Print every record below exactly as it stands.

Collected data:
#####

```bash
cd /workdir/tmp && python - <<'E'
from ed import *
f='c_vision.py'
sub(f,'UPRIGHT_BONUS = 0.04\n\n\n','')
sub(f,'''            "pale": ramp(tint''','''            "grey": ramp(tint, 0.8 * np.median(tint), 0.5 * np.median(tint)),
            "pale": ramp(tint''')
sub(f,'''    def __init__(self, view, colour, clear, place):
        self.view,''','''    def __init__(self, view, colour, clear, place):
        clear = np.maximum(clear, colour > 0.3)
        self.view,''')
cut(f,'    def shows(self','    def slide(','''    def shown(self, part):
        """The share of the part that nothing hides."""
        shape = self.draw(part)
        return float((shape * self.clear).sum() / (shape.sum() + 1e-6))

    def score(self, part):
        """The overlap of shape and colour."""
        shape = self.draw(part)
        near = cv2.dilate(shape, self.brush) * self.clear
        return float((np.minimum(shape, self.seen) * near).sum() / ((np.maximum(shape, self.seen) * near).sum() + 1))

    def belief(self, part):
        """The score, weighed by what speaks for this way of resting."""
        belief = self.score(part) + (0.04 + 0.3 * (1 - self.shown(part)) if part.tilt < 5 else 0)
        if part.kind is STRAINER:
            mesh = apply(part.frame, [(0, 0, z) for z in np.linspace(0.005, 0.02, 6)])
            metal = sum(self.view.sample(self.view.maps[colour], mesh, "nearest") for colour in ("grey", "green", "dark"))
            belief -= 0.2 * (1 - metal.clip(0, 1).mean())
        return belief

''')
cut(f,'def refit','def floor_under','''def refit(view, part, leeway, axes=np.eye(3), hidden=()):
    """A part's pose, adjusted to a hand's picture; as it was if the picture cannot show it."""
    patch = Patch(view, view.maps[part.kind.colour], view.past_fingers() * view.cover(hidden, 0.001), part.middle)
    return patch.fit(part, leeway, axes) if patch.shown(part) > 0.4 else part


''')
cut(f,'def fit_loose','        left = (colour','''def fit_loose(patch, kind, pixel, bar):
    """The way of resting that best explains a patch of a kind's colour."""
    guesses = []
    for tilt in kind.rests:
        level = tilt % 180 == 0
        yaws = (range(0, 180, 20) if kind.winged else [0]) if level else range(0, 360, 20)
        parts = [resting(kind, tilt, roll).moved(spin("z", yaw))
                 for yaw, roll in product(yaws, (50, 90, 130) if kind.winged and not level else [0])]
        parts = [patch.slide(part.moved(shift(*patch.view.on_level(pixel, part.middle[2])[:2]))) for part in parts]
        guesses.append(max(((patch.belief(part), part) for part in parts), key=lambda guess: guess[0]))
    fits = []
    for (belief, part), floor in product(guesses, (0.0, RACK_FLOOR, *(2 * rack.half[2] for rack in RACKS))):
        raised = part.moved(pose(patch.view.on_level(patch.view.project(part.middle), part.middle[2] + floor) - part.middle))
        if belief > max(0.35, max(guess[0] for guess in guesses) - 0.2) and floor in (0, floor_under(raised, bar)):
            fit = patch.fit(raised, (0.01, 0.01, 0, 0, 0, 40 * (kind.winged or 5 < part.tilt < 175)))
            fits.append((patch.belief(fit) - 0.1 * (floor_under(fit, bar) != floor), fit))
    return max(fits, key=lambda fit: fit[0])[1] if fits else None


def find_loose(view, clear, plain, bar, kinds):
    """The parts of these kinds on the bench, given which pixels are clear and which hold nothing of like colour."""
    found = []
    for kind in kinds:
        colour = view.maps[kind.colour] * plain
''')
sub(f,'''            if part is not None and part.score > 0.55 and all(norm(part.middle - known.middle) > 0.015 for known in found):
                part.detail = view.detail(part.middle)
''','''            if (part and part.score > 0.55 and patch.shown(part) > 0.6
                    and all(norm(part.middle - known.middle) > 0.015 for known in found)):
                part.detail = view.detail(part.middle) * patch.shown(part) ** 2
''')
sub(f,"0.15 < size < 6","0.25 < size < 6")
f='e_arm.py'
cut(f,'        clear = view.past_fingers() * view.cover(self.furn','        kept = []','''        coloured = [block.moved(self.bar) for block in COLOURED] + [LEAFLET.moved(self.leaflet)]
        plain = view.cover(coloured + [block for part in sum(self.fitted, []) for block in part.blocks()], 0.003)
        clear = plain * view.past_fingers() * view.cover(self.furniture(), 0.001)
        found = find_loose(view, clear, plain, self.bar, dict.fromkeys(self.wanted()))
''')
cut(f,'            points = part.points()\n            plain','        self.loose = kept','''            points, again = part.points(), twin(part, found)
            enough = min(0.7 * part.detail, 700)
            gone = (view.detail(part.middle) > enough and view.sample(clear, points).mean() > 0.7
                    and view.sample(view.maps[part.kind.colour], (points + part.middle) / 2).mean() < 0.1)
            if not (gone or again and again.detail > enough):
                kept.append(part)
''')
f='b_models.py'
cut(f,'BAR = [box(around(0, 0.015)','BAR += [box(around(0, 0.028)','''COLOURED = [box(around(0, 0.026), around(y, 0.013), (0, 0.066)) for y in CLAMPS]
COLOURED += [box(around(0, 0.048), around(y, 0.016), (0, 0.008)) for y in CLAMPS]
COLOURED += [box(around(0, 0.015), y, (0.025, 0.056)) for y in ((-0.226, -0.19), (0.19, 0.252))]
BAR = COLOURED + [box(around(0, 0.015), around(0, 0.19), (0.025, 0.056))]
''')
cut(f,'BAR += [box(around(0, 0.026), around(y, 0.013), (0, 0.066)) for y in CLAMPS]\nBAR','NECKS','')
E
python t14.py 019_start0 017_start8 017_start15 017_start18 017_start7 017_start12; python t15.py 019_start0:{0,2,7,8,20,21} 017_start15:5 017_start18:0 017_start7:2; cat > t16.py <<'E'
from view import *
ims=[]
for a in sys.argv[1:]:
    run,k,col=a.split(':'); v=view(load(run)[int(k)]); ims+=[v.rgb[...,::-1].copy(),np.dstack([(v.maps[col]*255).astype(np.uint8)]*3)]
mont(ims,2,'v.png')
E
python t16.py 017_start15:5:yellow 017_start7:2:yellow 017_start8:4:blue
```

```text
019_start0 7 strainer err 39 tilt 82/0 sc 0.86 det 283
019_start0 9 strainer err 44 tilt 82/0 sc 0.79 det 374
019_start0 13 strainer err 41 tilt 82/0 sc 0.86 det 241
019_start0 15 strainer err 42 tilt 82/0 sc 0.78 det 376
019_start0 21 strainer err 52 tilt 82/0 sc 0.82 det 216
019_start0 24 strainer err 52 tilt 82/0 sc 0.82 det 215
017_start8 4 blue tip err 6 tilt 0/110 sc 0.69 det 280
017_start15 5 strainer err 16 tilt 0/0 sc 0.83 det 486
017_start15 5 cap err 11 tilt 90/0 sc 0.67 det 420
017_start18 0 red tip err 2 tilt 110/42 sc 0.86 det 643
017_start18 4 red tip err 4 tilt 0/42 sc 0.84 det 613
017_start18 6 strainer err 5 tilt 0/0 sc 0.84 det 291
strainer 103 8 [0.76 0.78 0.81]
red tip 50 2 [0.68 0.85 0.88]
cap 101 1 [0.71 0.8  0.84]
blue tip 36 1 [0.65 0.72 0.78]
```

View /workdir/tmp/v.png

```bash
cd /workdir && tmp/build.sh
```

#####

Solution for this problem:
```bash
cd /workdir/tmp && python - <<'E'
from ed import *
f='c_vision.py'
sub(f,'UPRIGHT_BONUS = 0.04\n\n\n','')
sub(f,'''            "pale": ramp(tint''','''            "grey": ramp(tint, 0.8 * np.median(tint), 0.5 * np.median(tint)),
            "pale": ramp(tint''')
sub(f,'''    def __init__(self, view, colour, clear, place):
        self.view,''','''    def __init__(self, view, colour, clear, place):
        clear = np.maximum(clear, colour > 0.3)
        self.view,''')
cut(f,'    def shows(self','    def slide(','''    def shown(self, part):
        """The share of the part that nothing hides."""
        shape = self.draw(part)
        return float((shape * self.clear).sum() / (shape.sum() + 1e-6))

    def score(self, part):
        """The overlap of shape and colour."""
        shape = self.draw(part)
        near = cv2.dilate(shape, self.brush) * self.clear
        return float((np.minimum(shape, self.seen) * near).sum() / ((np.maximum(shape, self.seen) * near).sum() + 1))

    def belief(self, part):
        """The score, weighed by what speaks for this way of resting."""
        belief = self.score(part) + (0.04 + 0.3 * (1 - self.shown(part)) if part.tilt < 5 else 0)
        if part.kind is STRAINER:
            mesh = apply(part.frame, [(0, 0, z) for z in np.linspace(0.005, 0.02, 6)])
            metal = sum(self.view.sample(self.view.maps[colour], mesh, "nearest") for colour in ("grey", "green", "dark"))
            belief -= 0.2 * (1 - metal.clip(0, 1).mean())
        return belief

''')
cut(f,'def refit','def floor_under','''def refit(view, part, leeway, axes=np.eye(3), hidden=()):
    """A part's pose, adjusted to a hand's picture; as it was if the picture cannot show it."""
    patch = Patch(view, view.maps[part.kind.colour], view.past_fingers() * view.cover(hidden, 0.001), part.middle)
    return patch.fit(part, leeway, axes) if patch.shown(part) > 0.4 else part


''')
cut(f,'def fit_loose','        left = (colour','''def fit_loose(patch, kind, pixel, bar):
    """The way of resting that best explains a patch of a kind's colour."""
    guesses = []
    for tilt in kind.rests:
        level = tilt % 180 == 0
        yaws = (range(0, 180, 20) if kind.winged else [0]) if level else range(0, 360, 20)
        parts = [resting(kind, tilt, roll).moved(spin("z", yaw))
                 for yaw, roll in product(yaws, (50, 90, 130) if kind.winged and not level else [0])]
        parts = [patch.slide(part.moved(shift(*patch.view.on_level(pixel, part.middle[2])[:2]))) for part in parts]
        guesses.append(max(((patch.belief(part), part) for part in parts), key=lambda guess: guess[0]))
    fits = []
    for (belief, part), floor in product(guesses, (0.0, RACK_FLOOR, *(2 * rack.half[2] for rack in RACKS))):
        raised = part.moved(pose(patch.view.on_level(patch.view.project(part.middle), part.middle[2] + floor) - part.middle))
        if belief > max(0.35, max(guess[0] for guess in guesses) - 0.2) and floor in (0, floor_under(raised, bar)):
            fit = patch.fit(raised, (0.01, 0.01, 0, 0, 0, 40 * (kind.winged or 5 < part.tilt < 175)))
            fits.append((patch.belief(fit) - 0.1 * (floor_under(fit, bar) != floor), fit))
    return max(fits, key=lambda fit: fit[0])[1] if fits else None


def find_loose(view, clear, plain, bar, kinds):
    """The parts of these kinds on the bench, given which pixels are clear and which hold nothing of like colour."""
    found = []
    for kind in kinds:
        colour = view.maps[kind.colour] * plain
''')
sub(f,'''            if part is not None and part.score > 0.55 and all(norm(part.middle - known.middle) > 0.015 for known in found):
                part.detail = view.detail(part.middle)
''','''            if (part and part.score > 0.55 and patch.shown(part) > 0.6
                    and all(norm(part.middle - known.middle) > 0.015 for known in found)):
                part.detail = view.detail(part.middle) * patch.shown(part) ** 2
''')
sub(f,"0.15 < size < 6","0.25 < size < 6")
f='e_arm.py'
cut(f,'        clear = view.past_fingers() * view.cover(self.furn','        kept = []','''        coloured = [block.moved(self.bar) for block in COLOURED] + [LEAFLET.moved(self.leaflet)]
        plain = view.cover(coloured + [block for part in sum(self.fitted, []) for block in part.blocks()], 0.003)
        clear = plain * view.past_fingers() * view.cover(self.furniture(), 0.001)
        found = find_loose(view, clear, plain, self.bar, dict.fromkeys(self.wanted()))
''')
cut(f,'            points = part.points()\n            plain','        self.loose = kept','''            points, again = part.points(), twin(part, found)
            enough = min(0.7 * part.detail, 700)
            gone = (view.detail(part.middle) > enough and view.sample(clear, points).mean() > 0.7
                    and view.sample(view.maps[part.kind.colour], (points + part.middle) / 2).mean() < 0.1)
            if not (gone or again and again.detail > enough):
                kept.append(part)
''')
f='b_models.py'
cut(f,'BAR = [box(around(0, 0.015)','BAR += [box(around(0, 0.028)','''COLOURED = [box(around(0, 0.026), around(y, 0.013), (0, 0.066)) for y in CLAMPS]
COLOURED += [box(around(0, 0.048), around(y, 0.016), (0, 0.008)) for y in CLAMPS]
COLOURED += [box(around(0, 0.015), y, (0.025, 0.056)) for y in ((-0.226, -0.19), (0.19, 0.252))]
BAR = COLOURED + [box(around(0, 0.015), around(0, 0.19), (0.025, 0.056))]
''')
cut(f,'BAR += [box(around(0, 0.026), around(y, 0.013), (0, 0.066)) for y in CLAMPS]\nBAR','NECKS','')
E
python t14.py 019_start0 017_start8 017_start15 017_start18 017_start7 017_start12; python t15.py 019_start0:{0,2,7,8,20,21} 017_start15:5 017_start18:0 017_start7:2; cat > t16.py <<'E'
from view import *
ims=[]
for a in sys.argv[1:]:
    run,k,col=a.split(':'); v=view(load(run)[int(k)]); ims+=[v.rgb[...,::-1].copy(),np.dstack([(v.maps[col]*255).astype(np.uint8)]*3)]
mont(ims,2,'v.png')
E
python t16.py 017_start15:5:yellow 017_start7:2:yellow 017_start8:4:blue
```

```text
019_start0 7 strainer err 39 tilt 82/0 sc 0.86 det 283
019_start0 9 strainer err 44 tilt 82/0 sc 0.79 det 374
019_start0 13 strainer err 41 tilt 82/0 sc 0.86 det 241
019_start0 15 strainer err 42 tilt 82/0 sc 0.78 det 376
019_start0 21 strainer err 52 tilt 82/0 sc 0.82 det 216
019_start0 24 strainer err 52 tilt 82/0 sc 0.82 det 215
017_start8 4 blue tip err 6 tilt 0/110 sc 0.69 det 280
017_start15 5 strainer err 16 tilt 0/0 sc 0.83 det 486
017_start15 5 cap err 11 tilt 90/0 sc 0.67 det 420
017_start18 0 red tip err 2 tilt 110/42 sc 0.86 det 643
017_start18 4 red tip err 4 tilt 0/42 sc 0.84 det 613
017_start18 6 strainer err 5 tilt 0/0 sc 0.84 det 291
strainer 103 8 [0.76 0.78 0.81]
red tip 50 2 [0.68 0.85 0.88]
cap 101 1 [0.71 0.8  0.84]
blue tip 36 1 [0.65 0.72 0.78]
```

View /workdir/tmp/v.png

```bash
cd /workdir && tmp/build.sh
```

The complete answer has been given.